Il progetto offrirà alle amministrazioni selezionate - con cui saranno sottoscritti appositi Protocolli di intesa - l’assistenza necessaria per lo start up e l’offerta dell’innovativo servizio sia attraverso specifici percorsi formativi sia grazie alla supporto della piattaforma informativa, www.retemicrocredito.it.

Questa si configura come principale strumento operativo a sostegno dell’attività di consulenza informativa svolta dagli operatori, che consente la tracciabilità dei comportamenti dell’utenza dei programmi di microcredito dal momento informativo a quello dell’erogazione del prestito, garantendo il monitoraggio delle consulenze erogate. Gli elementi che caratterizzano il contesto della nuova idea progettuale sono in estrema sintesi: la prosecuzione e la valorizzazione dell’azione della rete informativa territoriale creata tra ente, amministrazioni e soggetti erogatori di microcredito che operano nei territori, aumentando sia il numero dei soggetti aderenti sia la gamma dei servizi offerti, anche attraverso specifici collegamenti con i servizi di accompagnamento e tutoraggio allo start up di impresa già disponibili sui territori verso cui indirizzare i cittadini al fine di massimizzare le possibilità di accesso al microcredito. MICRO-WORK intende, inoltre, rispondere all’esigenza di ampliamento della rete degli sportelli con punti di contatto anche nelle regioni Competitività e, al contempo, assicurare interventi migliorativi per il funzionamento del modello di rete pubblico-privata sperimentato nelle Regioni Convergenza, attraverso nuovi canali informativi e servizi dedicati agli incentivi per le imprese, all’accesso al Fondo centrale di Garanzia per le PMI, all’accesso alla “Garanzia per i giovani” (misura autoimpiego).

Per il successivo rafforzamento dell’azione di sistema è previsto che il progetto individui e crei forme di collaborazione con eventuali realtà nel centro-nord del Paese (benchmark) già impegnate sulla stessa tipologia di servizi.
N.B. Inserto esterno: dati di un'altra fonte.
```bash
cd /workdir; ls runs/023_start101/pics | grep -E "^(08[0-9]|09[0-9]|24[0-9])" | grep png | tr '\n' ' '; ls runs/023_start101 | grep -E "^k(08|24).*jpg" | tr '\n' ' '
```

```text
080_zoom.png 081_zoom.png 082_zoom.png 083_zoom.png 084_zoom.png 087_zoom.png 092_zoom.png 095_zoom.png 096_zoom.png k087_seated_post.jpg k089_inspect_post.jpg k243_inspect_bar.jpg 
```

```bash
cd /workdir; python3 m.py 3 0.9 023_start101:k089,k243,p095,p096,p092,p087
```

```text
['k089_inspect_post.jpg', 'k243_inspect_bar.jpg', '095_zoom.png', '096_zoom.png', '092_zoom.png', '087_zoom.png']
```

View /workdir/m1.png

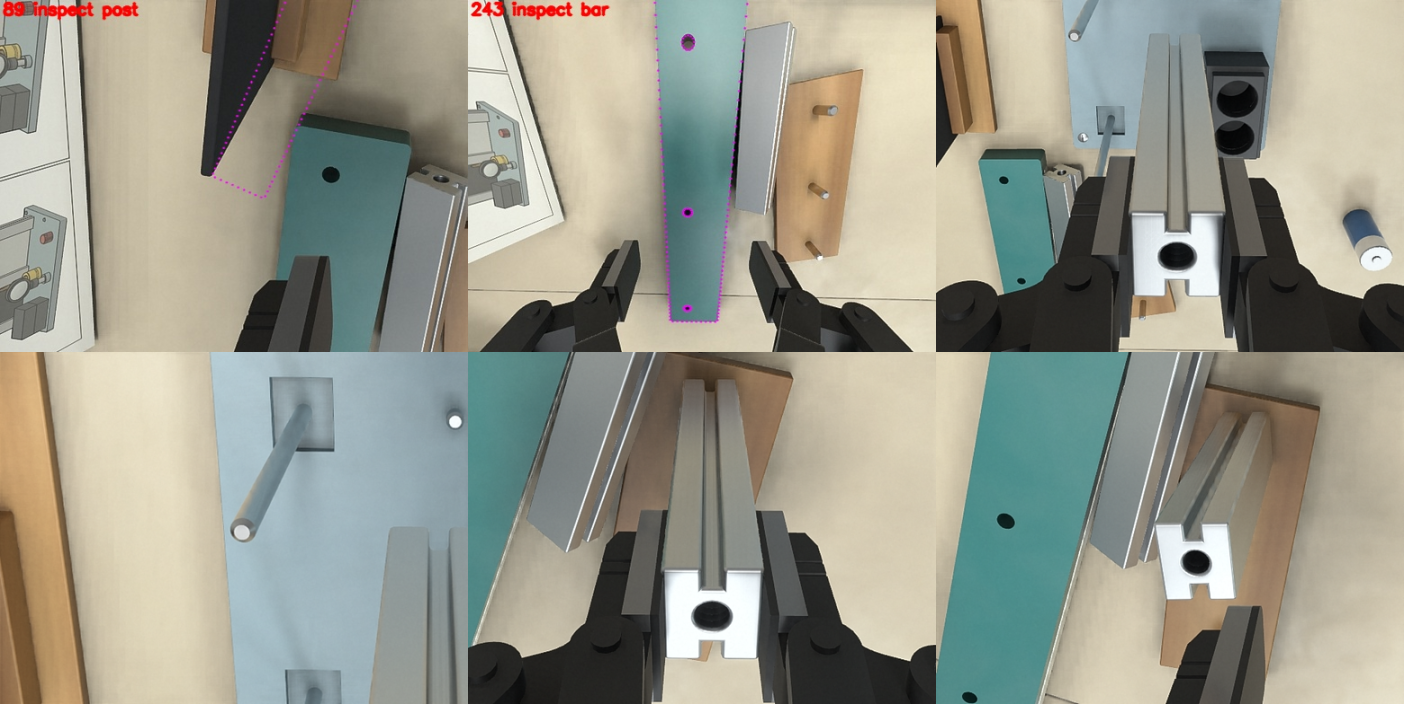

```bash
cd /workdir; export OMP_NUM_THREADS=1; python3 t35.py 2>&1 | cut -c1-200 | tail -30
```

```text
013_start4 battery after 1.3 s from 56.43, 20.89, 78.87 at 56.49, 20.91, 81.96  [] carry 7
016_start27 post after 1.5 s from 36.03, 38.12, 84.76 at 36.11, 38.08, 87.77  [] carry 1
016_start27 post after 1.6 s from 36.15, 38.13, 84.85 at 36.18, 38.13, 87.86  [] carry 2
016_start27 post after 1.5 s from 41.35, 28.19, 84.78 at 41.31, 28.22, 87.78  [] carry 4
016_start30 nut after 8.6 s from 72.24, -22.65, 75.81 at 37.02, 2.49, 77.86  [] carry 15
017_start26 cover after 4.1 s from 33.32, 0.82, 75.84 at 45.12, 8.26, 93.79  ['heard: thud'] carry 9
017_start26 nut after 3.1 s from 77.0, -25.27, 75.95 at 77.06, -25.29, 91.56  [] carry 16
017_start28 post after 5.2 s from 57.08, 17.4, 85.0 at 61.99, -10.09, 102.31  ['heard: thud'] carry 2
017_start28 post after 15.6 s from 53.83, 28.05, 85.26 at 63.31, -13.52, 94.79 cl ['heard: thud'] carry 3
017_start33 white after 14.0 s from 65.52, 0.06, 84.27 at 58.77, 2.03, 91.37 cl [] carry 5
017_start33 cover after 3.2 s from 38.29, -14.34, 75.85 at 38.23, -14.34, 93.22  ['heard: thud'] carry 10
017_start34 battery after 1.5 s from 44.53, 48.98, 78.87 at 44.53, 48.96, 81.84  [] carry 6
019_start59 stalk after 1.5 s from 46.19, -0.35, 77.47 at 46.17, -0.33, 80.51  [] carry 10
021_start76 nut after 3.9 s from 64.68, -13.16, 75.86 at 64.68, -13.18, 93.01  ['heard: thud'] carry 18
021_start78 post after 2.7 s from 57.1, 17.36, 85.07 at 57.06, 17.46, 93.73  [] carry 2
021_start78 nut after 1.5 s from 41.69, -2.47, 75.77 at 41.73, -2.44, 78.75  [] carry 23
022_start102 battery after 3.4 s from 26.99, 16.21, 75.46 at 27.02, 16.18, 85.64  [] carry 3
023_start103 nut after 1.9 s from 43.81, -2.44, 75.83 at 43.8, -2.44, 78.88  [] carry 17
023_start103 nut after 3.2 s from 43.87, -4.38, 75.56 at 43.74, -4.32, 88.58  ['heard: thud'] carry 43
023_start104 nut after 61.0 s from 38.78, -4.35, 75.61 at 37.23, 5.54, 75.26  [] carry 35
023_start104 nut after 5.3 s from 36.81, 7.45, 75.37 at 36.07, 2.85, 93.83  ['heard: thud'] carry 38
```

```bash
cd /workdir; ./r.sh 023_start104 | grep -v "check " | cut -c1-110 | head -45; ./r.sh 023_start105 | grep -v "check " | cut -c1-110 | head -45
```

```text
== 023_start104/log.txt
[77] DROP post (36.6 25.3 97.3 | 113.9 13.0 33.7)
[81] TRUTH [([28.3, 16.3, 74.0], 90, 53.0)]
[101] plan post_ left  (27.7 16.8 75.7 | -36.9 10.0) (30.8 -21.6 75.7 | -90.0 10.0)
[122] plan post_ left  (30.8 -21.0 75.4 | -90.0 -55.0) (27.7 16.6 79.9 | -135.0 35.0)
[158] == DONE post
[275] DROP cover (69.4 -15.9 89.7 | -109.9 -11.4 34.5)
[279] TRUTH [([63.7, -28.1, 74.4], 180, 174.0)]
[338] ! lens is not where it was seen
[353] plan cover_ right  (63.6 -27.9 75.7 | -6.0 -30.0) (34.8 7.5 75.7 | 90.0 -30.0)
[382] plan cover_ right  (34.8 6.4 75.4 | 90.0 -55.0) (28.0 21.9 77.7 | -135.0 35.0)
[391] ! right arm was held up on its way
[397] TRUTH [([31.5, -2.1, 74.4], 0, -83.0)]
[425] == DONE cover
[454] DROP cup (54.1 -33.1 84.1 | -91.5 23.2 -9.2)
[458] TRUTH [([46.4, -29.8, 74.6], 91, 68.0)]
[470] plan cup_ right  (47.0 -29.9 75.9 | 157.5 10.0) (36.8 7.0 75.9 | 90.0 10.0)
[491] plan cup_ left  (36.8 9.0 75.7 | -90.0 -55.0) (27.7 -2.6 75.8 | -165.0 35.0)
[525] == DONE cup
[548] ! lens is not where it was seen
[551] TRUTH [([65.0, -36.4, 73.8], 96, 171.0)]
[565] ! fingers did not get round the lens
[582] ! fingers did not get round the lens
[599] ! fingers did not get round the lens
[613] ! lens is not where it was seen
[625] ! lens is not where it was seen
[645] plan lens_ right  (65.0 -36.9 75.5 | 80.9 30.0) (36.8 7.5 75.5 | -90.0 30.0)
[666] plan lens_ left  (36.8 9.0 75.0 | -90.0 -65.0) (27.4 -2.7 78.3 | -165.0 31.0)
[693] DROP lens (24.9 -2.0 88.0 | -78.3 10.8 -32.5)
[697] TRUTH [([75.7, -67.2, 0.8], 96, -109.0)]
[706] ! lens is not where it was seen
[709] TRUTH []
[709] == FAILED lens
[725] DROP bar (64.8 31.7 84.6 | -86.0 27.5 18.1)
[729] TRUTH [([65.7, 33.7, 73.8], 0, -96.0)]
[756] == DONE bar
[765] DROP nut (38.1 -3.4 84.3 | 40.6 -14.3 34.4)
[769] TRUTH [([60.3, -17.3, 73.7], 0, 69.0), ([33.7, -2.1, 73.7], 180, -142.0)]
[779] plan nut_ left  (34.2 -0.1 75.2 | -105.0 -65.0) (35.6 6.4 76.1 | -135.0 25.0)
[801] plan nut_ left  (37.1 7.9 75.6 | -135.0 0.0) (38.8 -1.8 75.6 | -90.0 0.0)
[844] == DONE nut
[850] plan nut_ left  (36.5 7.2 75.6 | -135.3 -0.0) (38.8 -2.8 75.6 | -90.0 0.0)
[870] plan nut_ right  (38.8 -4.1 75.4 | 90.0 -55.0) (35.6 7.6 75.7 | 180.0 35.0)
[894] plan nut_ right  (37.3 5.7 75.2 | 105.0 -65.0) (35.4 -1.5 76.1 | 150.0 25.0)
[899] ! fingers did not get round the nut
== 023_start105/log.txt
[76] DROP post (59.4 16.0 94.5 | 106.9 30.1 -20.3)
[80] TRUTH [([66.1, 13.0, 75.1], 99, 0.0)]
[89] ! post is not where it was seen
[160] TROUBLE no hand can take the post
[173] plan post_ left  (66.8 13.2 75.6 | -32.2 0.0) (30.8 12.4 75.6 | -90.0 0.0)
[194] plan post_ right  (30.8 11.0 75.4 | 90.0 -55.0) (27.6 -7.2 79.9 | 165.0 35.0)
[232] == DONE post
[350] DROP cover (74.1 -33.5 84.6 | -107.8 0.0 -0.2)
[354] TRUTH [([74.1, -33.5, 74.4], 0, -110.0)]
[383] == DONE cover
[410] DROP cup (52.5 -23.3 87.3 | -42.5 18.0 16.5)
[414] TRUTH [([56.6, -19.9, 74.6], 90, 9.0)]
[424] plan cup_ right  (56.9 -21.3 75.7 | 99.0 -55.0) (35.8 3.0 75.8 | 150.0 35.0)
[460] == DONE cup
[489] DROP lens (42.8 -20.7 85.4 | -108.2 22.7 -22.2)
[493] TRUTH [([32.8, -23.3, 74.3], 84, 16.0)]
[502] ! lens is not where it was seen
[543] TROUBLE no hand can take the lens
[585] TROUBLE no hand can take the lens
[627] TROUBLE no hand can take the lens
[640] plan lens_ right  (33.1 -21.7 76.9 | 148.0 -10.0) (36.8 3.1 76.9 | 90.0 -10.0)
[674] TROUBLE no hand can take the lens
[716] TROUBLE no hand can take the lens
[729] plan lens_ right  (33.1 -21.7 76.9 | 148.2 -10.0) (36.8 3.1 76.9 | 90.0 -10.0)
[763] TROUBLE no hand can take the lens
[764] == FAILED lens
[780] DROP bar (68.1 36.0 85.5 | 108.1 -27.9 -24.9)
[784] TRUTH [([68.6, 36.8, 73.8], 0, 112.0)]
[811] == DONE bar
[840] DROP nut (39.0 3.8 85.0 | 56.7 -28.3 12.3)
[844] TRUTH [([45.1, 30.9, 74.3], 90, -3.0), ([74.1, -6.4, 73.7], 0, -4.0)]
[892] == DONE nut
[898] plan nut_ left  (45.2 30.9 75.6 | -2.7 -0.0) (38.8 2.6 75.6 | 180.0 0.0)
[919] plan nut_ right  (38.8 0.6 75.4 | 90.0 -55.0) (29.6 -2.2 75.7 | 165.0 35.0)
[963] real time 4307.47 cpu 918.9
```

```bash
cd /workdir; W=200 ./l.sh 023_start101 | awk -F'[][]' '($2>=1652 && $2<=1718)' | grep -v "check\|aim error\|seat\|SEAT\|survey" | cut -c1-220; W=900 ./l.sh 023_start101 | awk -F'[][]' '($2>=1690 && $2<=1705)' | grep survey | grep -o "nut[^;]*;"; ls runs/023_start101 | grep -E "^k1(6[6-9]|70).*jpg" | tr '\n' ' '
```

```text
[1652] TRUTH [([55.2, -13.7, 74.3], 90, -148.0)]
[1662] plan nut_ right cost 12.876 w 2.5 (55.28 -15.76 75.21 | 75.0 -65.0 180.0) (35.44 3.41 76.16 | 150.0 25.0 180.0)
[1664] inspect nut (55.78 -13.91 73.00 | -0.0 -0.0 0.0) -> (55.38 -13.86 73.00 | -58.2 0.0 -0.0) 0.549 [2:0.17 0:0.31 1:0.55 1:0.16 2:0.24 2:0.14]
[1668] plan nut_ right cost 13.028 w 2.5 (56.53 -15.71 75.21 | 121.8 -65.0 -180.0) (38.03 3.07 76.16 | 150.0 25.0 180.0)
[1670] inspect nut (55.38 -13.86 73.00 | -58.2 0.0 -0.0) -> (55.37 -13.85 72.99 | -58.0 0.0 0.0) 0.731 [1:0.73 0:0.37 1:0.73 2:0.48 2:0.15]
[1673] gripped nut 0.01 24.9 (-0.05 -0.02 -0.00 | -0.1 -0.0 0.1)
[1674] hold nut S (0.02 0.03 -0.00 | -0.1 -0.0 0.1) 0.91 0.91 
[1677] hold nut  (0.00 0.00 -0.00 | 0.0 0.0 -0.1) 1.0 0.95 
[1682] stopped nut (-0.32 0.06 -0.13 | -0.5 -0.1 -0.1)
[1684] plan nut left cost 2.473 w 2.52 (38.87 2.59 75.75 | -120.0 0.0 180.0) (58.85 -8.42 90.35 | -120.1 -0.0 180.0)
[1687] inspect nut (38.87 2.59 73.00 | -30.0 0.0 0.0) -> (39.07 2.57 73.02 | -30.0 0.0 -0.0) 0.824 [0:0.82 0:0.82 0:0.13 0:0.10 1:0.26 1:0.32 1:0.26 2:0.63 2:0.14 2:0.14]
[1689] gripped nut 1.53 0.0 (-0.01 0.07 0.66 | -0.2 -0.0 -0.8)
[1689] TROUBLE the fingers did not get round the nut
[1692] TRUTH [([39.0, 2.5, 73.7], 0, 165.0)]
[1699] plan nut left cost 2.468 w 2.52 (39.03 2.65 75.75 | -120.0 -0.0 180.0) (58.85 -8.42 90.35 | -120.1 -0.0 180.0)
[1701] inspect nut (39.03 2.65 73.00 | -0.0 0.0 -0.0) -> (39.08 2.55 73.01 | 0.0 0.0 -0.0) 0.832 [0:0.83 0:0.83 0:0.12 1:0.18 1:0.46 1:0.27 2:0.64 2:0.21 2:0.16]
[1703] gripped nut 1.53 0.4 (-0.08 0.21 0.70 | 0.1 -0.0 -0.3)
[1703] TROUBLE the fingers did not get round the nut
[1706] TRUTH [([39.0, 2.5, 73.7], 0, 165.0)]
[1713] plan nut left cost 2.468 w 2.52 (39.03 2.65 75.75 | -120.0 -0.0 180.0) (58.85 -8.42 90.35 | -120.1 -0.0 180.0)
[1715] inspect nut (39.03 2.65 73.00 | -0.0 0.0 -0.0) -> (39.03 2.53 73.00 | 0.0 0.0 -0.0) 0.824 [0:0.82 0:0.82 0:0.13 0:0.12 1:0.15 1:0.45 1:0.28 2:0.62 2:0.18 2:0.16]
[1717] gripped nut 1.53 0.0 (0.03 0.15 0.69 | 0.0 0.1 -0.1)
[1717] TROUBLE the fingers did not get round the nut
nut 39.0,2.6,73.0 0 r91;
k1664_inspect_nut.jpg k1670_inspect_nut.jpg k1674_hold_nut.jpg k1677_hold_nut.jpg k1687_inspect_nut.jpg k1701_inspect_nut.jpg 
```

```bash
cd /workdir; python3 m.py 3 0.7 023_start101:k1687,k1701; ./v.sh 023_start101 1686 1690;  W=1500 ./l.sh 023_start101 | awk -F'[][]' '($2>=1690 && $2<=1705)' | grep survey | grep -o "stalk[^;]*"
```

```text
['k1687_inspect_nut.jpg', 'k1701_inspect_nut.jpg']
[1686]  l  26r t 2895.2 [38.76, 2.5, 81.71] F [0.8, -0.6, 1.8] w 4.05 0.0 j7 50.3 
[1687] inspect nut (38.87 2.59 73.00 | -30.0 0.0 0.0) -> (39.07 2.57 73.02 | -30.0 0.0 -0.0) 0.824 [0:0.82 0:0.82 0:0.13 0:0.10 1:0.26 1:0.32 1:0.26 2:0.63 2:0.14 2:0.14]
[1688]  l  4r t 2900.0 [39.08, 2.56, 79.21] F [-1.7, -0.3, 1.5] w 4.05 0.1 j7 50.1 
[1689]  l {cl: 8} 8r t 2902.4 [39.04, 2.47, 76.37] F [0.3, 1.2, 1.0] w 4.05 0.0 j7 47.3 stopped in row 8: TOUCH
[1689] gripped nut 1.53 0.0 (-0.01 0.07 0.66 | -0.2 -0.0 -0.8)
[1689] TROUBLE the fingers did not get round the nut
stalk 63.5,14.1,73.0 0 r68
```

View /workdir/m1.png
A disposizione delle amministrazioni e degli enti partecipanti, nonché dell’azione degli Sportelli, con l’obiettivo di offrire info-news certe e puntuali a un pubblico sempre più vasto in tempo di crisi sono attivate: la homepage del progetto “MICRO-WORK” consultabile sul sito istituzionale dell’Ente (www.microcreditoitalia.org), la Newsletter del Progetto pensata per raggiungere tutti i soggetti che fanno parte della rete del microcredito (Sportelli, operatori, amministratori locali, enti erogatori, servizi di accompagnamento e da ultimi, ma non ultimi, gli utenti del microcredito) e la piattaforma di servizio retemicrocredito.it, destinata all’attività di consulenza degli sportelli e all’aggiornamento degli operatori. MICRO-WORK porta avanti e consolida, nell’ottica della sostenibilità economica ed amministrativa, il primo esperimento di “rete pubblico-privata” al servizio del cittadino-utente del microcredito affinché la “rete” ripetutamente invocata per fare sistema attorno alle politiche per l’accesso al credito e per l’autoimpiego si trasformi in un “esperimento permanente”, sostenuto dal desiderio di tutte le forze in campo di agire per il bene ultimo delle persone che si trovano in condizione di vulnerabilità in quanto socialmente e finanziariamente escluse, perché prive di occupazione e non bancabili.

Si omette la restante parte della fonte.